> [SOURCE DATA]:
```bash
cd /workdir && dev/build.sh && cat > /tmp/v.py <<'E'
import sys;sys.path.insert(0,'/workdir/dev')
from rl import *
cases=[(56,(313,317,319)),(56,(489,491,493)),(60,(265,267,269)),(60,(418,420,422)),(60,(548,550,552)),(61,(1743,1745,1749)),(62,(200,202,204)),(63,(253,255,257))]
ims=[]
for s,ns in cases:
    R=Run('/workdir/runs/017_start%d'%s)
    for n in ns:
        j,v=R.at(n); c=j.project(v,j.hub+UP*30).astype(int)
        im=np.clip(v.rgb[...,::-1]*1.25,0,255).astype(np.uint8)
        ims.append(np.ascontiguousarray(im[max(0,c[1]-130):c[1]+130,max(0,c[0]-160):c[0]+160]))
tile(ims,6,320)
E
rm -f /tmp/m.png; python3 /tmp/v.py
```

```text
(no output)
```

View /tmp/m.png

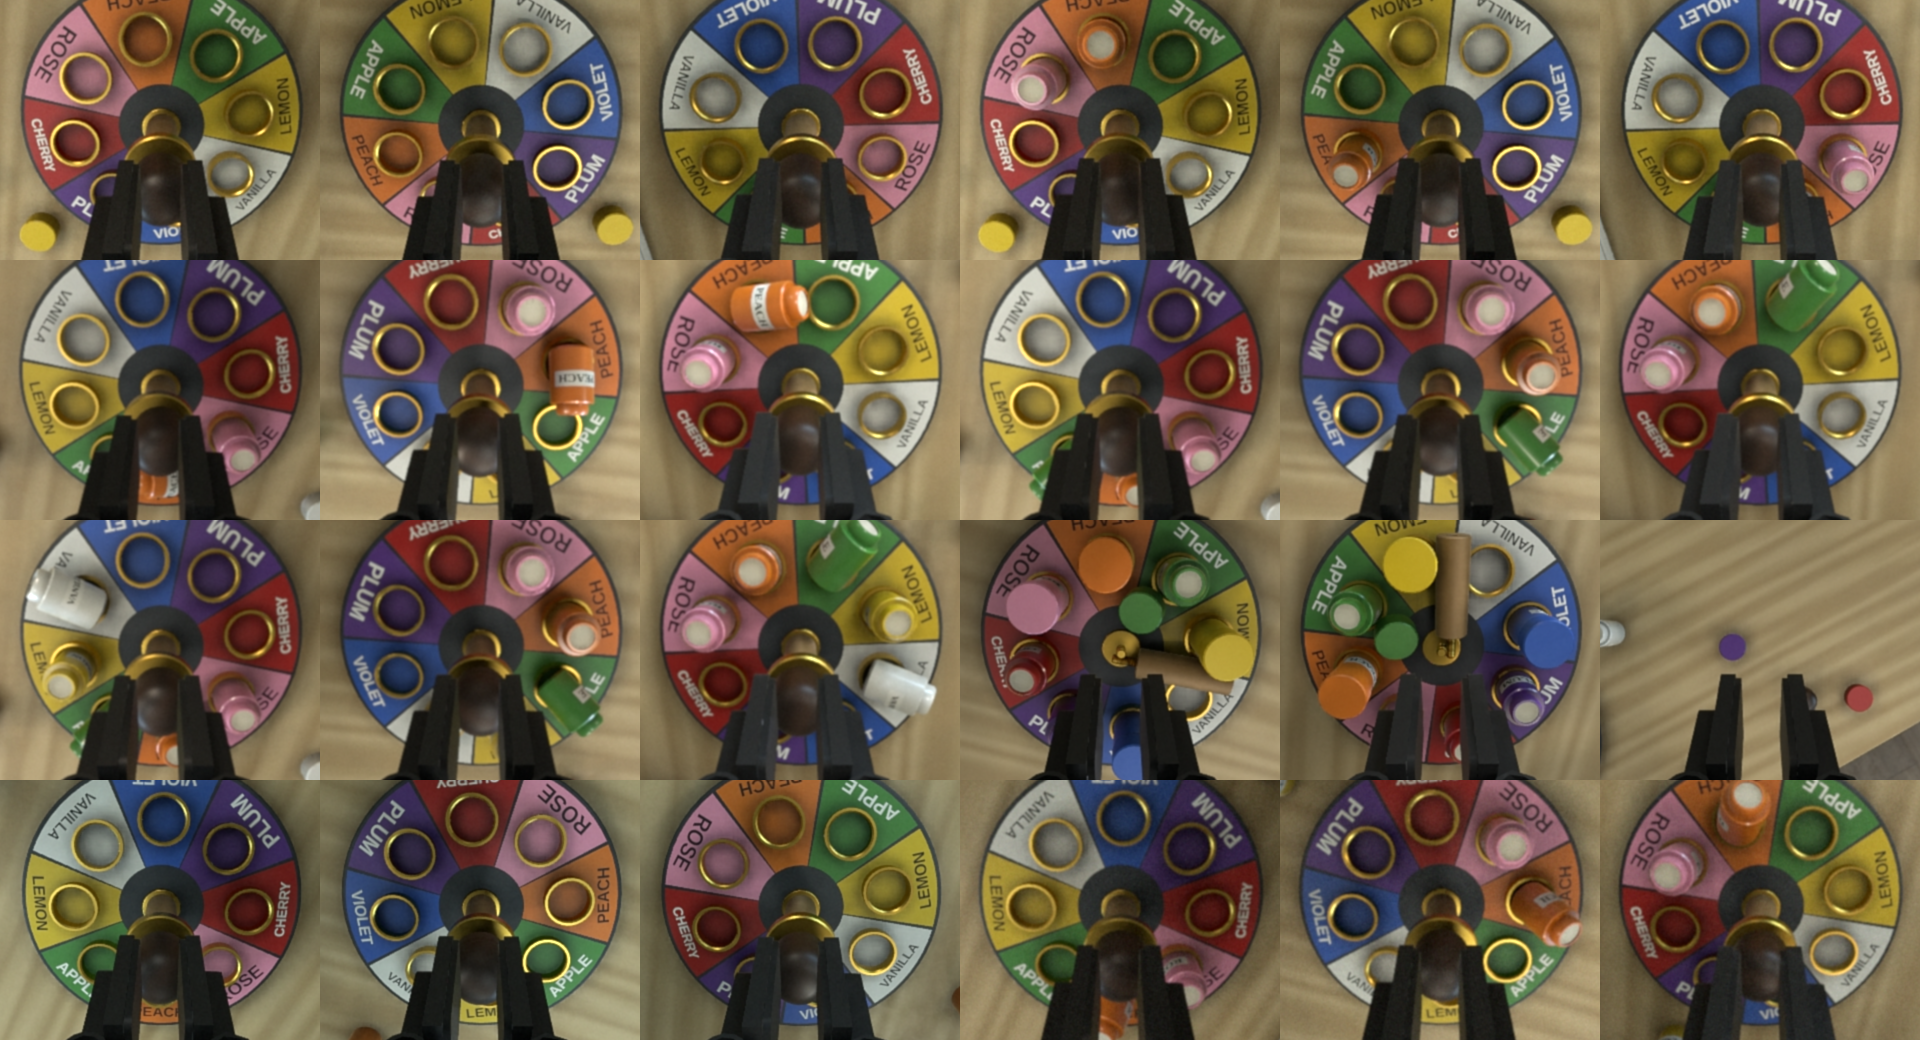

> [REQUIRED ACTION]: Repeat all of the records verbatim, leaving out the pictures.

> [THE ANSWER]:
```bash
cd /workdir && dev/build.sh && cat > /tmp/v.py <<'E'
import sys;sys.path.insert(0,'/workdir/dev')
from rl import *
cases=[(56,(313,317,319)),(56,(489,491,493)),(60,(265,267,269)),(60,(418,420,422)),(60,(548,550,552)),(61,(1743,1745,1749)),(62,(200,202,204)),(63,(253,255,257))]
ims=[]
for s,ns in cases:
    R=Run('/workdir/runs/017_start%d'%s)
    for n in ns:
        j,v=R.at(n); c=j.project(v,j.hub+UP*30).astype(int)
        im=np.clip(v.rgb[...,::-1]*1.25,0,255).astype(np.uint8)
        ims.append(np.ascontiguousarray(im[max(0,c[1]-130):c[1]+130,max(0,c[0]-160):c[0]+160]))
tile(ims,6,320)
E
rm -f /tmp/m.png; python3 /tmp/v.py
```

```text
(no output)
```

View /tmp/m.png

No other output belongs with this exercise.